In the late 80’s and early 90’s, the surplus line market grew
dramatically in California, both in premium volume and in the number of
non-admitted carriers. This was largely due to more and more average household
insurance buyers flocking into the non-admitted market for coverage, because
they were either unable to get insurance in the admitted market or because
they believe it was too expensive. This flood of average personal lines
(mainly private passenger auto liability) insurance buyers lack understanding
of the intricacies of non-admitted insurance and the sophistication when
selecting a non-admitted insurer. Consequently, many times their quest
for lower premium led them to a few unscrupulous brokers and poorly capitalized
offshore alien insurers who took advantage of their naivete. As a result,
consumer complaints against the surplus line industry (due mainly to the
insurer not paying claims) skyrocketed and legislative scrutiny followed.
By 1993, several significant pieces of legislation and regulation
were enacted that specifically affected the surplus line market in California. The effects
of these statutes restricted the number of non-admitted insurers allowed to do business in
California; limited the types of insurance that may be exported to the non-admitted
market; and allowed the surplus line community the opportunity to take a more active role
in assisting the DOI regulate the non-admitted market.
Two of the statutes adopted in 1993 have a direct impact on the operations of the SLA.
Regulation 2174, which took effect May 1993, established tighter financial and operational
standards for non-admitted insurers operating in California. Concurrent with the adoption
of Regulation 2174, the DOI requested the SLA to expand its security program and perform
specific analysis to determine whether foreign and (beginning in 1994) alien non-admitted
insurers meet the criteria established by the DOI.
In October of 1993 California legislators passed Assembly Bill 865
(CIC 1780.50). This Bill, which became effective January 1, 1994, codifies the
responsibilities of a surplus line advisory organization and allows the Insurance
Commissioner to delegate certain duties under a Plan of Operation. In addition to granting
statutory recognition to the advisory organization, members and employees of the advisory
organization were granted immunity while performing the delegated duties.
On March 30, 1994, the SLA officially became the surplus line
advisory organization, following the Commissioner’s determination that the SLA had
the qualifications identified in CIC 1780.54 (a). The DOI also approved the SLA’s
Plan of Operation which outlined the specific duties to be performed by the SLA, as well
as the procedures to be taken to ensure that the duties are performed.
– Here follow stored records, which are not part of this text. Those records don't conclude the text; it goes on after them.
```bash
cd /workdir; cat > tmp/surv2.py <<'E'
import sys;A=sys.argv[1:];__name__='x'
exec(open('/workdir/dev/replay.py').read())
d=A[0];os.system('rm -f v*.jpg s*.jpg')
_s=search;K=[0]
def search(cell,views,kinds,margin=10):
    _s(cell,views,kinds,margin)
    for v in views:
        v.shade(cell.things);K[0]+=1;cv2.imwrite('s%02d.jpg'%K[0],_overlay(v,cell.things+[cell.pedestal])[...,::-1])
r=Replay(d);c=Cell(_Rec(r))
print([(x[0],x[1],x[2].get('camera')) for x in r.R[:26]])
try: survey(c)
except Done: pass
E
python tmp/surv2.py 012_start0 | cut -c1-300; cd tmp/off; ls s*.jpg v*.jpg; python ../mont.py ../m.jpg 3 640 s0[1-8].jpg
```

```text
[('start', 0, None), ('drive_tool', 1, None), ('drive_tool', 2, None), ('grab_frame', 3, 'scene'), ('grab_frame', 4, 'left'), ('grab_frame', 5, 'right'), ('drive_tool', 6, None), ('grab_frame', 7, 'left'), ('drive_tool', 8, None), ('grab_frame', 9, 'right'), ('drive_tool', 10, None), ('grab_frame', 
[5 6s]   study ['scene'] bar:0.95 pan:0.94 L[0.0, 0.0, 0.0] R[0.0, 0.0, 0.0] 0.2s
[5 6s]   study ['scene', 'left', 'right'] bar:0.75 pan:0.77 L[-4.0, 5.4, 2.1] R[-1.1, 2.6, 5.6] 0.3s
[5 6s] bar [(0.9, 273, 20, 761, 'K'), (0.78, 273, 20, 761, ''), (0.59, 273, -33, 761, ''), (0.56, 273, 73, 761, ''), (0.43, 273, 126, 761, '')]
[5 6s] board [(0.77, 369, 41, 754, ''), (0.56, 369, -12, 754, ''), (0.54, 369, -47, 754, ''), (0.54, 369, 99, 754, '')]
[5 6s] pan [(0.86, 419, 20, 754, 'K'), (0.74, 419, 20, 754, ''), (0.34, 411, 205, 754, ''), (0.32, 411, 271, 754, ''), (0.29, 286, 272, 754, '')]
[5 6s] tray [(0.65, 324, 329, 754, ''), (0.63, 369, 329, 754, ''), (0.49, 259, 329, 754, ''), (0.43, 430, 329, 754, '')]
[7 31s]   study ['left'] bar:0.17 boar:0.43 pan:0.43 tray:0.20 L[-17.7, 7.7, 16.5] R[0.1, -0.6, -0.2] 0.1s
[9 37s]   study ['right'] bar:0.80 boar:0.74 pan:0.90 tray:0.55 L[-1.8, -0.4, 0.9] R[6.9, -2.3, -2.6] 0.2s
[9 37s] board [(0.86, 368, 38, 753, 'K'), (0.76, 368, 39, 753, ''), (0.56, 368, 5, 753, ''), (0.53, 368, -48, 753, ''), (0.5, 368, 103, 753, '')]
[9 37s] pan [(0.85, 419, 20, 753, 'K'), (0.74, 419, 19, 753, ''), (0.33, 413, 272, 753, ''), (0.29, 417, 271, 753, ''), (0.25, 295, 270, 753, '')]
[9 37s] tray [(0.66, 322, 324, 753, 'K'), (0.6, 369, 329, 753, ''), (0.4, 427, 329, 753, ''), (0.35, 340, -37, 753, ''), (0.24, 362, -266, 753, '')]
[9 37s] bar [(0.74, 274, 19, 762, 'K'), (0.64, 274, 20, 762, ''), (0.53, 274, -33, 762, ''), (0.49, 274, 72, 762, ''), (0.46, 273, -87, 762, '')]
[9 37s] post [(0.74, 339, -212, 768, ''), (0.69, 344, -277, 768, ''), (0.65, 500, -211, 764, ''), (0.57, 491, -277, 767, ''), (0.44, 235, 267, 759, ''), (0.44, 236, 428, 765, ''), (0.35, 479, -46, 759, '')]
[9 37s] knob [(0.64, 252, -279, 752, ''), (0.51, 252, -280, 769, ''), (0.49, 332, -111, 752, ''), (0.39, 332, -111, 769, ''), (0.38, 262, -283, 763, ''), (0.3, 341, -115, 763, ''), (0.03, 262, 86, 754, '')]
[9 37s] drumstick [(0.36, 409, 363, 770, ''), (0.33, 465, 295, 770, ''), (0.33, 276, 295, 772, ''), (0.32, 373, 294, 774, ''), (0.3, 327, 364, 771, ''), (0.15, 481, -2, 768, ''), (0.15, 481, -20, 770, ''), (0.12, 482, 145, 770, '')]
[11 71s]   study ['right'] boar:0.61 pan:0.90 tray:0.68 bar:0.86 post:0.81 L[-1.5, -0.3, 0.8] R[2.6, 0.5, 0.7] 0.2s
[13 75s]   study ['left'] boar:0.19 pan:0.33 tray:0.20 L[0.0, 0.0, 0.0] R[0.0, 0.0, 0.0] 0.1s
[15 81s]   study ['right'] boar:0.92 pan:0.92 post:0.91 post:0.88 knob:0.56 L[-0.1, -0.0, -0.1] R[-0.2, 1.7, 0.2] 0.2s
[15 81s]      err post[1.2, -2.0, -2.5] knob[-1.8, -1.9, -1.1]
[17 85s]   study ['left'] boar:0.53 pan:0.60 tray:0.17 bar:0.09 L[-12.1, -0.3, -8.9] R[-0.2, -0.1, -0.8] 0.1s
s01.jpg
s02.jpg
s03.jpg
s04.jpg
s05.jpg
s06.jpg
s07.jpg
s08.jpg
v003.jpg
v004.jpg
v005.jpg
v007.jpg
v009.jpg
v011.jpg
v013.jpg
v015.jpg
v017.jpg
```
While the SLA is often perceived as a regulatory agency, it has NO
separate regulatory powers. The SLA’s activities are at the direction and control of
the DOI. Under its new statutory authority, the SLA is also subject to an examination of
its performance of the functions under the Plan of Operation at least once every three
years by the DOI.
The SLA’s main goal is to continue working together with its
Members and the DOI to help maintain a healthy, fair, and competitive marketplace in
California, as well as protect the interests of the California consumers, the eligible
non-admitted insurers, and the brokers.